Pendant quatre ans, tout en travaillant au laboratoire de la marine et en aidant sa femme à élever leur enfant, Bernard Rimland continue à lire et à prendre des notes ; puis il se met également à écrire et, en 1964, fait publier Infantile Autism : The Syndrome an Its Implications for a Neural Theory of Behavior («L’autisme infantile : syndrome et implications pour une théorie neuronale du comportement»).

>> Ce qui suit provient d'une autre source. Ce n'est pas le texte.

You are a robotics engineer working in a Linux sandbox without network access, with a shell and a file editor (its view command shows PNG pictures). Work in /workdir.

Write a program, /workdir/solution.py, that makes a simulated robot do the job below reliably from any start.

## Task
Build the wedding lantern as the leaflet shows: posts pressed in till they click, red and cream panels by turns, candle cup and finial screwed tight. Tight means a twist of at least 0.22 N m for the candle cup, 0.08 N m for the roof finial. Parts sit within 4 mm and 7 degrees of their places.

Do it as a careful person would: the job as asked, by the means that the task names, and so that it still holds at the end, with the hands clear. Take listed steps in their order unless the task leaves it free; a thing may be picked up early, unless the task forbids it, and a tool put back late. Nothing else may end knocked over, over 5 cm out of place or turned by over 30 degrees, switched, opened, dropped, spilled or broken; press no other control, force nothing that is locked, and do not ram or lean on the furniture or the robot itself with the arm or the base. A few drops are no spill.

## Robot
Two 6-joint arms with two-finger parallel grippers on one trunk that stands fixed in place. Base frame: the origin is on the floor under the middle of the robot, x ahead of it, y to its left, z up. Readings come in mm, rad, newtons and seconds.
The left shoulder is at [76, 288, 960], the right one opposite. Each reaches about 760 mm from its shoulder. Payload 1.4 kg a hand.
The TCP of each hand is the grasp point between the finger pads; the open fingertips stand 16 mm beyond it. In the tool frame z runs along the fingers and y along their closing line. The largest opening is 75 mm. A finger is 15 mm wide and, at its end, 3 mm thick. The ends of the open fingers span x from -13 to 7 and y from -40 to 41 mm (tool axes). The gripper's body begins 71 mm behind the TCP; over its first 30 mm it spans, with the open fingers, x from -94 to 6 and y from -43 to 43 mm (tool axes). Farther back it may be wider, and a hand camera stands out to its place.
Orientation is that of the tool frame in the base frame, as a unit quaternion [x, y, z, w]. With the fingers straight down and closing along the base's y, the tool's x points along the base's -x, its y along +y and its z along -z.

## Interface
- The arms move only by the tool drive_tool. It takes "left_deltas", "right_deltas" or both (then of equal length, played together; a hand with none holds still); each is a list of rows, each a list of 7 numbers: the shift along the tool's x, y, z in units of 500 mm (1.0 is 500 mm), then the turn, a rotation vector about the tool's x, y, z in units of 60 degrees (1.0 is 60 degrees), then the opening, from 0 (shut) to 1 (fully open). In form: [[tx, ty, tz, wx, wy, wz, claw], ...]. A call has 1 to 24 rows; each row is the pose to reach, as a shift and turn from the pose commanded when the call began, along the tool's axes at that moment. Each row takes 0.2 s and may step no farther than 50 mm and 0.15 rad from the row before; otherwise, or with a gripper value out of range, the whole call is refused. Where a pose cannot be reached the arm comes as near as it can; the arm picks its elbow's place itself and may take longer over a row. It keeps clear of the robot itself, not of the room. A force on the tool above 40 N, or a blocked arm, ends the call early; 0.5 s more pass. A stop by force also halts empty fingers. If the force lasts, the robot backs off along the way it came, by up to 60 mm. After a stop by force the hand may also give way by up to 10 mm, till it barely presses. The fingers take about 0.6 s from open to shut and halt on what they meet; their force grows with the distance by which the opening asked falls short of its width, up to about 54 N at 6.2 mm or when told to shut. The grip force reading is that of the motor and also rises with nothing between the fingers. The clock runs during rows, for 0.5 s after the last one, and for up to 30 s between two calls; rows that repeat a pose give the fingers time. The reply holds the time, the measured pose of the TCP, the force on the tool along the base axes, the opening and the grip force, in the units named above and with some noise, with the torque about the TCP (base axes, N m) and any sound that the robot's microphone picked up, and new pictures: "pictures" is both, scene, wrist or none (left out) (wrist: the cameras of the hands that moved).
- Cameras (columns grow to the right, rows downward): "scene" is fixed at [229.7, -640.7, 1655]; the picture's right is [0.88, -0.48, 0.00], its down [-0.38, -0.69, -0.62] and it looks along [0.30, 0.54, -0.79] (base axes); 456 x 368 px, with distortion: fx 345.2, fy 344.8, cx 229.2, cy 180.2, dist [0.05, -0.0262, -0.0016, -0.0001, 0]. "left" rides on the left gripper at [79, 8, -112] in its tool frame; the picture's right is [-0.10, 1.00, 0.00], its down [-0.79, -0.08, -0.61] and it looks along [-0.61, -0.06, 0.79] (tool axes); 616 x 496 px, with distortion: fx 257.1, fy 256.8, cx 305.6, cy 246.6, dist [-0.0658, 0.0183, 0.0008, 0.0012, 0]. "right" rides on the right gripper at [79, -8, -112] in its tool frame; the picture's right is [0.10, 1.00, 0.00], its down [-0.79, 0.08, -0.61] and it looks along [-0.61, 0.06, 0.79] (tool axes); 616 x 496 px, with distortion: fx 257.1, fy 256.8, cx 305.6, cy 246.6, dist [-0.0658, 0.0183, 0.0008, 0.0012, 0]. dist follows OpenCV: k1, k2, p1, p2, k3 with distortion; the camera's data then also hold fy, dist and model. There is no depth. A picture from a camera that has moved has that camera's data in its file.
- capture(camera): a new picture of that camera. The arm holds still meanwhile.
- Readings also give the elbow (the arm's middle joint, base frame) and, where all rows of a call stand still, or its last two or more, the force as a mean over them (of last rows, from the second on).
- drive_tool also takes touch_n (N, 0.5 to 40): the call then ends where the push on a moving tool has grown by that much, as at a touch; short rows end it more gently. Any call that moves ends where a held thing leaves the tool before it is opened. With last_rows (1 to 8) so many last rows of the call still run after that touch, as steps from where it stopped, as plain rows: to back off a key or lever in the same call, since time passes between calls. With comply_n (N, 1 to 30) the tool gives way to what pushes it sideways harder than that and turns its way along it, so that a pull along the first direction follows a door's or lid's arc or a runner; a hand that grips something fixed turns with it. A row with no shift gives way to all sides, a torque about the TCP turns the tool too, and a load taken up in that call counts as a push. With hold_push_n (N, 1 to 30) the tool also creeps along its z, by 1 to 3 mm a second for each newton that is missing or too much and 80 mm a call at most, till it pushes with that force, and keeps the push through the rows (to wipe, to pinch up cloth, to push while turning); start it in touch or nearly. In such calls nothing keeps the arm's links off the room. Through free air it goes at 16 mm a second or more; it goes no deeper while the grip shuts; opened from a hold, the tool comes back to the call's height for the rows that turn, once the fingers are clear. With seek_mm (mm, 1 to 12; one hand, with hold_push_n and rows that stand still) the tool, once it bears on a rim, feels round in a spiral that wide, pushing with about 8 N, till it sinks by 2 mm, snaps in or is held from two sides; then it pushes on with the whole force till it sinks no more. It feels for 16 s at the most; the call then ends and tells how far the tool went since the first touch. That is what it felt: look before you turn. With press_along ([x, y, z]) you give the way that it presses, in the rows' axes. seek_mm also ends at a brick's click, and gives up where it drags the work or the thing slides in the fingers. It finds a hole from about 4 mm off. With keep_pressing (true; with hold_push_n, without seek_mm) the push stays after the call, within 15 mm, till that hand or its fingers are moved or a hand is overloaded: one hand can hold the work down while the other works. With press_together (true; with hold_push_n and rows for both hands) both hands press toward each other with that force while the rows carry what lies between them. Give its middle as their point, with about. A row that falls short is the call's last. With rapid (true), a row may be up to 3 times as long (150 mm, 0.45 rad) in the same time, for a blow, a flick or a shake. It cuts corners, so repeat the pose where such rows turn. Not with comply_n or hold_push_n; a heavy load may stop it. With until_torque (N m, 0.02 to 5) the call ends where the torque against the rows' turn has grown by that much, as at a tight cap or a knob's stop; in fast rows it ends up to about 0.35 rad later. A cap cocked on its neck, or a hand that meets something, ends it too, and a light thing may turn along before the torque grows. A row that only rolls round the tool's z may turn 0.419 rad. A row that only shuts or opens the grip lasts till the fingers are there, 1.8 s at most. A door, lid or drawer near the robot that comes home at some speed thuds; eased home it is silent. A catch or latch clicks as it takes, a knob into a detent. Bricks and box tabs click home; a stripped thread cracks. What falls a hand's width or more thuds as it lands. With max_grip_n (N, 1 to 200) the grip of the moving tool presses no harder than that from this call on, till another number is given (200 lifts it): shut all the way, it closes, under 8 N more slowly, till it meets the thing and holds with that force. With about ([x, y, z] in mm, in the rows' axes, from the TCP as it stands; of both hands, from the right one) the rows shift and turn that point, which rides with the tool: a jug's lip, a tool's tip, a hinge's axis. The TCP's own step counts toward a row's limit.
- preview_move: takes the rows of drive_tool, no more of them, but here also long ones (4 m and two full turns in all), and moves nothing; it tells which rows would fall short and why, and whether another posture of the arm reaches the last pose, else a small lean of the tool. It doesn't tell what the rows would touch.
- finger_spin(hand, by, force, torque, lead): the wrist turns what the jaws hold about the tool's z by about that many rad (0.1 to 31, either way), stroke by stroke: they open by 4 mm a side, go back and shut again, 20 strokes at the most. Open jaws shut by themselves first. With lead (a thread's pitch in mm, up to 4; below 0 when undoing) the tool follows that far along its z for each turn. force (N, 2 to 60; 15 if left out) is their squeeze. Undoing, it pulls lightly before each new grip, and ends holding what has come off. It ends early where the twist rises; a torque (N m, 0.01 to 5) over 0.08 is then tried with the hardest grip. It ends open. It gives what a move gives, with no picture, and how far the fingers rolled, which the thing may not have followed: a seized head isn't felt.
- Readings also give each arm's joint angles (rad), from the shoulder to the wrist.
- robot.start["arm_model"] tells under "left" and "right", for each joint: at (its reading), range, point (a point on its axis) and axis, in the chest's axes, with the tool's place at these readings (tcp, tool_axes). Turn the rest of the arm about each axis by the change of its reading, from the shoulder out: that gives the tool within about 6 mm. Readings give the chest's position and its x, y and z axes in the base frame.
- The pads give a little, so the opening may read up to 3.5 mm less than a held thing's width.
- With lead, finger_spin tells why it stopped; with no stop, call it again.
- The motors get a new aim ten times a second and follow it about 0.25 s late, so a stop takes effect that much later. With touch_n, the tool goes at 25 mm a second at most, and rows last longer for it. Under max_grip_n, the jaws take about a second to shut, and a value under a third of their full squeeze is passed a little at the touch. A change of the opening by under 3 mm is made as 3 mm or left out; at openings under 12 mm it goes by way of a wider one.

En 215 pages d’une prose circonspecte, rédigée en totalité à partir d’une biographie soigneusement sélectionnée de plus de 450 titres, Rimland offre un recueil complet de la littérature traitant de l’autisme et des sujets apparentés. Afin de respecter les critères d’objectivité scientifique, l’étude évite tout récit pathétique de cas. En conclusion de son enquête, Rimland avance qu’aucune preuve sérieuse ne peut démontrer le mauvais maternage ou toute autre raison environnementale comme facteur déclenchant de l’autisme et soutient qu’admettre une telle supposition est «non seulement sans fondement, mais très pernicieux. »

Dans ses investigations, Rimland découvre également des recherches significatives suggérant que l’autisme est une atteinte organique. Avec prudence, il explique qu’une zone minuscule mais néanmoins très complexe de cellules nerveuses du tronc cérébral, située dans la formation réticulée, pourrait être une des causes de la pathologie.